Cano strangled the women and Gordon punched them in the stomach “to get the air out faster,” she said. At one point, he grew enraged when one of the victims noticed his electronic anklet, she said.

“He ultimately made a statement that once he started, he couldn’t stop,” Trapp said.

The grand jury returned four rape and murder indictments against Gordon and Cano. A fifth victim described by Gordon has never been identified.

The men both pleaded not guilty.
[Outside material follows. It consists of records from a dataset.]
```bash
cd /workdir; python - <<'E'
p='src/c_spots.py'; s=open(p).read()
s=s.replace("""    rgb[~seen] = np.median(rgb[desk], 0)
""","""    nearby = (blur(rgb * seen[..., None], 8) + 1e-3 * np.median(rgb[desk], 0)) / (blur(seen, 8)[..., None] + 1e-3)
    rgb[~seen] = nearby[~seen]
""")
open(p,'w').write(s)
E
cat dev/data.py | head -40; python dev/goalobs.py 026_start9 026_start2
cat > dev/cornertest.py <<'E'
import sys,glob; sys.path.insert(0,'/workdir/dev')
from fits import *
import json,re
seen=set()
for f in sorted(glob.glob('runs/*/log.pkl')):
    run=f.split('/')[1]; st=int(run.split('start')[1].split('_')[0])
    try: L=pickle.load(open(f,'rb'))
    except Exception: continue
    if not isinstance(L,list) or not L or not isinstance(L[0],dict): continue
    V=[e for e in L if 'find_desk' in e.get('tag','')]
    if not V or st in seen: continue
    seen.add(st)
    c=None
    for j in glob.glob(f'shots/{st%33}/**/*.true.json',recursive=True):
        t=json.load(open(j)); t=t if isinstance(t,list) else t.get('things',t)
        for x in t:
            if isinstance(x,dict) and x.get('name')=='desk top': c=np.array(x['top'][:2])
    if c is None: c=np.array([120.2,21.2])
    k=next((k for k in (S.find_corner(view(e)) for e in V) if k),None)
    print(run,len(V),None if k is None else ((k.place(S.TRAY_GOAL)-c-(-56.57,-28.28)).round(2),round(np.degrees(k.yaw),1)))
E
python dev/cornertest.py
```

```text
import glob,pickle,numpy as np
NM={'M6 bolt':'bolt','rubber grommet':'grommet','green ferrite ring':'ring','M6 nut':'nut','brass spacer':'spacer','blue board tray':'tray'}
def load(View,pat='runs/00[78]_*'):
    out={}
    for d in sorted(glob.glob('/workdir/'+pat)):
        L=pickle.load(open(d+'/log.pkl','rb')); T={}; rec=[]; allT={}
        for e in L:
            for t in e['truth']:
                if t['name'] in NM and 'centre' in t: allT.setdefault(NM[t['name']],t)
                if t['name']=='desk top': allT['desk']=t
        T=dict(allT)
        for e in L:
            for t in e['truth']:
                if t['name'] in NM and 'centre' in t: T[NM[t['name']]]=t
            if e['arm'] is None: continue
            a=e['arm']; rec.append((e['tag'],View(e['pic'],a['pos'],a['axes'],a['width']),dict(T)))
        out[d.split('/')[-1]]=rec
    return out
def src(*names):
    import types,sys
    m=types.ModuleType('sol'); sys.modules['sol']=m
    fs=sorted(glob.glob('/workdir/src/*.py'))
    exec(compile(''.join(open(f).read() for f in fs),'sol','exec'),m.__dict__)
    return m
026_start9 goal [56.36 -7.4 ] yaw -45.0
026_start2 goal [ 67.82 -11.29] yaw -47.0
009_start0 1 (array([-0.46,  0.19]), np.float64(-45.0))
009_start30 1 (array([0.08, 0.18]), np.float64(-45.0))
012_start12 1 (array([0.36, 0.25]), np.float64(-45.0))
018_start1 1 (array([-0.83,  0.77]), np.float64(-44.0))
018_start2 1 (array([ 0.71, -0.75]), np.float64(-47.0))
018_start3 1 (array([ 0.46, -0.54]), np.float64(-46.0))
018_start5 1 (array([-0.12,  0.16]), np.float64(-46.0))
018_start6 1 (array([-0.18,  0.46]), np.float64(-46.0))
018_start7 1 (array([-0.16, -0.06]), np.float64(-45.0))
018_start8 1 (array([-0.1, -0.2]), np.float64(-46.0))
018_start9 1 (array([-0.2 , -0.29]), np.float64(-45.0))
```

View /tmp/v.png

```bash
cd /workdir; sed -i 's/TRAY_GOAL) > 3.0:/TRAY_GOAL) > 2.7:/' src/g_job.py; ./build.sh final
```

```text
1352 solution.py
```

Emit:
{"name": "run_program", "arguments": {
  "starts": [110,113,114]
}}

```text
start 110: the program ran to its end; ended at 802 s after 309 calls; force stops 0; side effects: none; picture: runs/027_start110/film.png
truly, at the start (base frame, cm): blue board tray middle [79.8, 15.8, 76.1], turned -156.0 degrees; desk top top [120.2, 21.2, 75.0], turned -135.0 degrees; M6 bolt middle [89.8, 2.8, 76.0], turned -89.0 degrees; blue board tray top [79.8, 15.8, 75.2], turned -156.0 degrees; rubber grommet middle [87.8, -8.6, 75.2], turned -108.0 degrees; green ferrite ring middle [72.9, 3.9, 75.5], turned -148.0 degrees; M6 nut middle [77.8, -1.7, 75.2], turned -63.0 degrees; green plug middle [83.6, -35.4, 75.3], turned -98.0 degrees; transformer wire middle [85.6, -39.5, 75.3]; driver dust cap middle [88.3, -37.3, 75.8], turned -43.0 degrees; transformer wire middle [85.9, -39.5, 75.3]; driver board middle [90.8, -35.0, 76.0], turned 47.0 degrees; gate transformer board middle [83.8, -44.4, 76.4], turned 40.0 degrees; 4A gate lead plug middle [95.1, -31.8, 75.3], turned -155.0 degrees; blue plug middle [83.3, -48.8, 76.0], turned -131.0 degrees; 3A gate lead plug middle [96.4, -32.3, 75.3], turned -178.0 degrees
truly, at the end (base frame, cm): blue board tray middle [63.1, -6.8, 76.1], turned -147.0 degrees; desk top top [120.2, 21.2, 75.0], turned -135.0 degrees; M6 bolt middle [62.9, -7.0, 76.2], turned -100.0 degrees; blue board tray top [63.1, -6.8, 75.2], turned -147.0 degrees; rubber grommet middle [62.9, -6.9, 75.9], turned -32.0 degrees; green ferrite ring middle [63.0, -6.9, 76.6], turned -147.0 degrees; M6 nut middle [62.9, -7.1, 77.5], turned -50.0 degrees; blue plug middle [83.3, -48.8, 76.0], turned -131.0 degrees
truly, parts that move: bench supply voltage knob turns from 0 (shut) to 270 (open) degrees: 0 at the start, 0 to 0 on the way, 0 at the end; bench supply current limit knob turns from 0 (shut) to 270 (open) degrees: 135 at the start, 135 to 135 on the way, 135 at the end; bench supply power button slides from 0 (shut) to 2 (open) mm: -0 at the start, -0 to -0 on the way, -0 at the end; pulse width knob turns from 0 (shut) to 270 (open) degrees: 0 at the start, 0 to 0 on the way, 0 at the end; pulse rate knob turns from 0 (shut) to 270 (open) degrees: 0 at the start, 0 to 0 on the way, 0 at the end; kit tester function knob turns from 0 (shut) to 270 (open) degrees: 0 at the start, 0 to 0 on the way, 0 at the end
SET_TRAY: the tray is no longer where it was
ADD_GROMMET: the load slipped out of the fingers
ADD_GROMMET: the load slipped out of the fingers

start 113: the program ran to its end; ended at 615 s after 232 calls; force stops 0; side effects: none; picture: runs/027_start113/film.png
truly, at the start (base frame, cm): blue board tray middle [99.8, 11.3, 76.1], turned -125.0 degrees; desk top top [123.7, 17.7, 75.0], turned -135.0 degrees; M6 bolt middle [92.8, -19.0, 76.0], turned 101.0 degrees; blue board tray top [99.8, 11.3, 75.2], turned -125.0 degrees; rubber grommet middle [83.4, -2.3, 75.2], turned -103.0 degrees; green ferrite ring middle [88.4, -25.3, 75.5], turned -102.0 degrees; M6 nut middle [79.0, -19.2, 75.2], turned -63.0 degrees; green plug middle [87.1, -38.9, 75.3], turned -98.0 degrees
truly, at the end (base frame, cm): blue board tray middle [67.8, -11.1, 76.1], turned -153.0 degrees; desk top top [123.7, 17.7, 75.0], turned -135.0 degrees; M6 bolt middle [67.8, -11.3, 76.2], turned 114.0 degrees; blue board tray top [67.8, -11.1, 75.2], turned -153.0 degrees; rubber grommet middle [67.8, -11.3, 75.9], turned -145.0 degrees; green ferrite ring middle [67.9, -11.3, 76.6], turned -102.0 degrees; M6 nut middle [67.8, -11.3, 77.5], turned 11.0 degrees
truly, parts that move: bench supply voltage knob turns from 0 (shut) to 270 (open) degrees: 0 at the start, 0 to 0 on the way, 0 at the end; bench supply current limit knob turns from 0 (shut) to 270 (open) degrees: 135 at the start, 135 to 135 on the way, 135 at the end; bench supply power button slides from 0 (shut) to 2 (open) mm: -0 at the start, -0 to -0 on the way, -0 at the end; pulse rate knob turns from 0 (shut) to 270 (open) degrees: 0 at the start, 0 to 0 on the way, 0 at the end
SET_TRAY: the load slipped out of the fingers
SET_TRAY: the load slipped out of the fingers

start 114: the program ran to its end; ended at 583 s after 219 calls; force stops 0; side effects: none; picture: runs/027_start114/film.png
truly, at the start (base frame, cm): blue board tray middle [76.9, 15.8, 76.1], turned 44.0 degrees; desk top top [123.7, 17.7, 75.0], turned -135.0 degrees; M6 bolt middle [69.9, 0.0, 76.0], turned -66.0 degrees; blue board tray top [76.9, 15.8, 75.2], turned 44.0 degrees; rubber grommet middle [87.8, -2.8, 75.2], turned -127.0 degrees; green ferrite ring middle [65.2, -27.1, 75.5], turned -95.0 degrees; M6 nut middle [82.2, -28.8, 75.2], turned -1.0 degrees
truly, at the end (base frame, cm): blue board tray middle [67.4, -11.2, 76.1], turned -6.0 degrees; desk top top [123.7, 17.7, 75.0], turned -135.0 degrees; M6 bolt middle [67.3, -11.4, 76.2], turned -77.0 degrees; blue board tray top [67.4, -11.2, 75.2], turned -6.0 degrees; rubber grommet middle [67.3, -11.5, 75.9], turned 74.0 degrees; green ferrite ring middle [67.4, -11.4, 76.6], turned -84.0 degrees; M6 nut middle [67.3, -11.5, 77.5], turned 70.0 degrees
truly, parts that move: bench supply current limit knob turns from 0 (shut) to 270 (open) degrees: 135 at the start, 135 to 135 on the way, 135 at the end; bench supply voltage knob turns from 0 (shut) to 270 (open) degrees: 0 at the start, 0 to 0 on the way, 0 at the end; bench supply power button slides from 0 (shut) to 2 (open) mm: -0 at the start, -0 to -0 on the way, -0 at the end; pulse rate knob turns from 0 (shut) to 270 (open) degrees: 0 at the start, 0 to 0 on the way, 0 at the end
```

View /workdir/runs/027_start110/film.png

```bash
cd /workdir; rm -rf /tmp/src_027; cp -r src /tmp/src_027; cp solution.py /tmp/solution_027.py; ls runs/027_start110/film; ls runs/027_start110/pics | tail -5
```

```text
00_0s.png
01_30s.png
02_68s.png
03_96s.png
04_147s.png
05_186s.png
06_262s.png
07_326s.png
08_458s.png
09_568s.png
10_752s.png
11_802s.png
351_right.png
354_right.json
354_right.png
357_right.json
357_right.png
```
Cano’s attorney, Houman Fakhimi, and Gordon’s attorney, Denise Gragg, did not return calls and emails.

Gordon told Trapp that he didn’t want to kill the last woman, 21-year-old Jarrae Nykkole Estepp, because she was beautiful, but when she refused to stay, he decided that she had to die, too.

Estepp’s naked body was found on a conveyor belt at a recycling plant — a discovery that would lead police to link her death to the missing women and ultimately help investigators solve all four cases.

A fingerprint lifted from a caulking tube found in trash near Estepp’s body led investigators to a window installer who worked in the industrial area where authorities say the suspects disposed of their victims in a trash bin.

Detectives then searched a database of sex offenders wearing tracking devices and found that Cano had been at the locations where all four women disappeared at the times they vanished and also near the bin.

They collected Cano’s DNA from a water bottle and discarded gum and honed in on Gordon as a second suspect after a search of Cano’s cellphone records showed he texted with Gordon constantly.

DNA samples from Estepp’s body matched Cano and Gordon’s genetic material.

Police believe Cano and Gordon have known each other since at least 2010, when Cano cut off his GPS device and fled to Alabama, where he was arrested with Gordon.

Two years later, in 2012, they again snipped off their monitoring devices and boarded a Greyhound bus to Las Vegas using fake names before being arrested two weeks later by federal agents.

Cano and Gordon were registered sex offenders after being convicted in separate cases of lewd and lascivious acts with a child under 14. Gordon was convicted in 1992 and also has a 2002 kidnapping conviction, while Cano’s conviction dates back to 2008.

Police searched extensively for the other victims’ bodies at landfills but never found them.